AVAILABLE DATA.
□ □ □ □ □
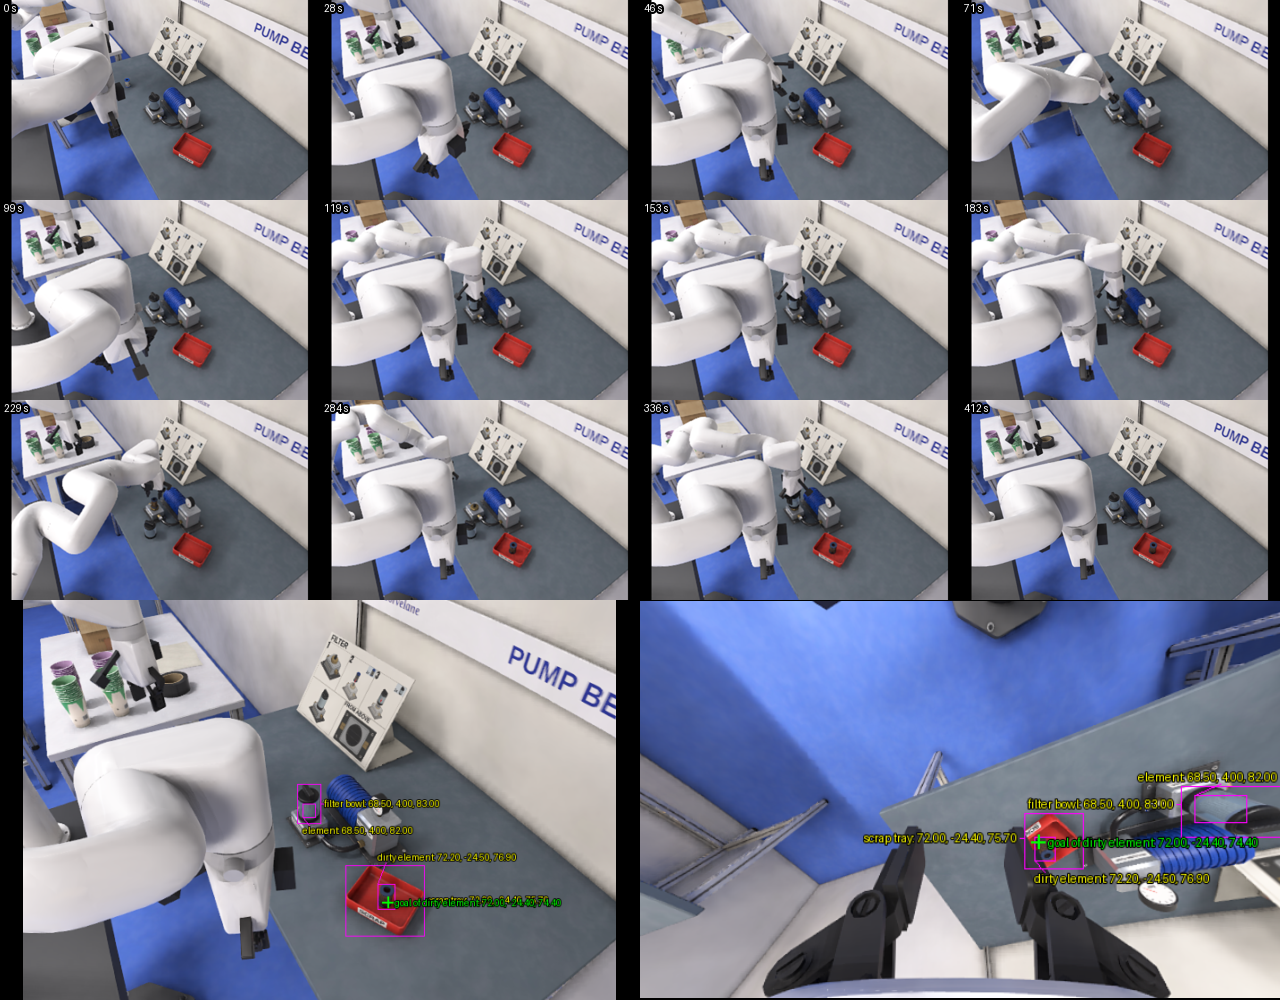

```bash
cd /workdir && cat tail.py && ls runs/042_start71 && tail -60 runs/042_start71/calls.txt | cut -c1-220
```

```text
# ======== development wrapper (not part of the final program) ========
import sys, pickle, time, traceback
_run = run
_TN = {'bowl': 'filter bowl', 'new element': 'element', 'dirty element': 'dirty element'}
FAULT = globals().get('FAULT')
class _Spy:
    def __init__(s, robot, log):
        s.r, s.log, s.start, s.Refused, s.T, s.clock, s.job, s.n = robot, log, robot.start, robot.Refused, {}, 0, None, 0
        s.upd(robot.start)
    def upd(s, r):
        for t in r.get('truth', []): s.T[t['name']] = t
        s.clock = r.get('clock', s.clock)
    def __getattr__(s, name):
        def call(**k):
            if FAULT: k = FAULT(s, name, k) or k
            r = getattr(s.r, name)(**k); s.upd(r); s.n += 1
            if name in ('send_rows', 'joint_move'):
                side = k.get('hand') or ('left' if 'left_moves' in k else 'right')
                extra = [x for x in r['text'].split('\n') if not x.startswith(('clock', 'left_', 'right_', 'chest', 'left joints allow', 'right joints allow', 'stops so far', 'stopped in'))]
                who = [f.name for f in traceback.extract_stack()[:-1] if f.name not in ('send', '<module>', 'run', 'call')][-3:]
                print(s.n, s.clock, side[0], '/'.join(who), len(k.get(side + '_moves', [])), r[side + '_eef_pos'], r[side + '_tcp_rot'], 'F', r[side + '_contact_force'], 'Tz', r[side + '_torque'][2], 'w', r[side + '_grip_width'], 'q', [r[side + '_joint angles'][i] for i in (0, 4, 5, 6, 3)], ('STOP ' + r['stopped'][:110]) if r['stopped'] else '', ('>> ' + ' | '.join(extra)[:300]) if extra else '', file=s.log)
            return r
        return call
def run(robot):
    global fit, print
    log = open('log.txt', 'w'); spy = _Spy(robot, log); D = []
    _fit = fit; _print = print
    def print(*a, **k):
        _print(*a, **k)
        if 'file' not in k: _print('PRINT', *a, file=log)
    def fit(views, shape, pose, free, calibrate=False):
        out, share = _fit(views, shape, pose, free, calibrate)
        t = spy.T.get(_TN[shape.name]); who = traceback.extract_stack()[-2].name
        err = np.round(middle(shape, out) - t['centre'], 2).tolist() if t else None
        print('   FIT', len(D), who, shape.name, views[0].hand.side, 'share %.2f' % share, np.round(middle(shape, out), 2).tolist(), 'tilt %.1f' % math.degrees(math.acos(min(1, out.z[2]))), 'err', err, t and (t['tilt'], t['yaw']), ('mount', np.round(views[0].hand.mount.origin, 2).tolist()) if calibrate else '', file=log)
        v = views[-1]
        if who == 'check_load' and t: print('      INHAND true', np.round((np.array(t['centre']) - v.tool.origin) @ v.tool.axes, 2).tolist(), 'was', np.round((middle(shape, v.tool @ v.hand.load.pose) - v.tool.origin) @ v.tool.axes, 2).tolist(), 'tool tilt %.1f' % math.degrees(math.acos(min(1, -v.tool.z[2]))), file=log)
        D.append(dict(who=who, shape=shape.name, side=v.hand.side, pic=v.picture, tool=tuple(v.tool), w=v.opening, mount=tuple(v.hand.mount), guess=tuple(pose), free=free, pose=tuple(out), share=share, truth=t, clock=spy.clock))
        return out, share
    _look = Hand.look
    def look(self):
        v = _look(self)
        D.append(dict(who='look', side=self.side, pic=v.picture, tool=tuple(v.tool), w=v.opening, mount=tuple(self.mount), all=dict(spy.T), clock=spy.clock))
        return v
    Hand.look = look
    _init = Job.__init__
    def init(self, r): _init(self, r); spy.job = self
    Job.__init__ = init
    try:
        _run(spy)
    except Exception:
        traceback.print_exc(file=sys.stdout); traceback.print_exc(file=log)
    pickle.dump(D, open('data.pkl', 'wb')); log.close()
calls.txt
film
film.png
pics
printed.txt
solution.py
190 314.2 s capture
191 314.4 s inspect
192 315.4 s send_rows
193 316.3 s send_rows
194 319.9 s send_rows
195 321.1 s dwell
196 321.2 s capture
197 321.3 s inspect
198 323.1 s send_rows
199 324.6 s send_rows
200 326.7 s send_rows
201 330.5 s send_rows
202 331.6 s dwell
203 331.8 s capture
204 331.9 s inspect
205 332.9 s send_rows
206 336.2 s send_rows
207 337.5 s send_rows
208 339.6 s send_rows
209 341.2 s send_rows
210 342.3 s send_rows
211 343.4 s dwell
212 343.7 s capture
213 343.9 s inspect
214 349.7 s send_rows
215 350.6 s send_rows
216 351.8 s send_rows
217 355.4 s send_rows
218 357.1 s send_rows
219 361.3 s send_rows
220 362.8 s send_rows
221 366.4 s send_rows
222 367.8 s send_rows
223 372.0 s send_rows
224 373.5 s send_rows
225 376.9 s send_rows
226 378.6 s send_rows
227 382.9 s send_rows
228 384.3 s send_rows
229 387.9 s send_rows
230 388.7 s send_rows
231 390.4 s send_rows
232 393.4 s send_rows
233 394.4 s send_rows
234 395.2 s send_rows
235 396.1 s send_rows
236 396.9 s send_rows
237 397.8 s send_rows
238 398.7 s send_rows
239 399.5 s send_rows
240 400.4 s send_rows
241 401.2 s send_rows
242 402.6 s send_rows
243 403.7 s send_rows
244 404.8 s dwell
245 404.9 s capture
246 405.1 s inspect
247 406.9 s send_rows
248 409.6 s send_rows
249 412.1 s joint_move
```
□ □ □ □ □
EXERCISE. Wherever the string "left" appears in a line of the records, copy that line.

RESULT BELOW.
                side = k.get('hand') or ('left' if 'left_moves' in k else 'right')
                extra = [x for x in r['text'].split('\n') if not x.startswith(('clock', 'left_', 'right_', 'chest', 'left joints allow', 'right joints allow', 'stops so far', 'stopped in'))]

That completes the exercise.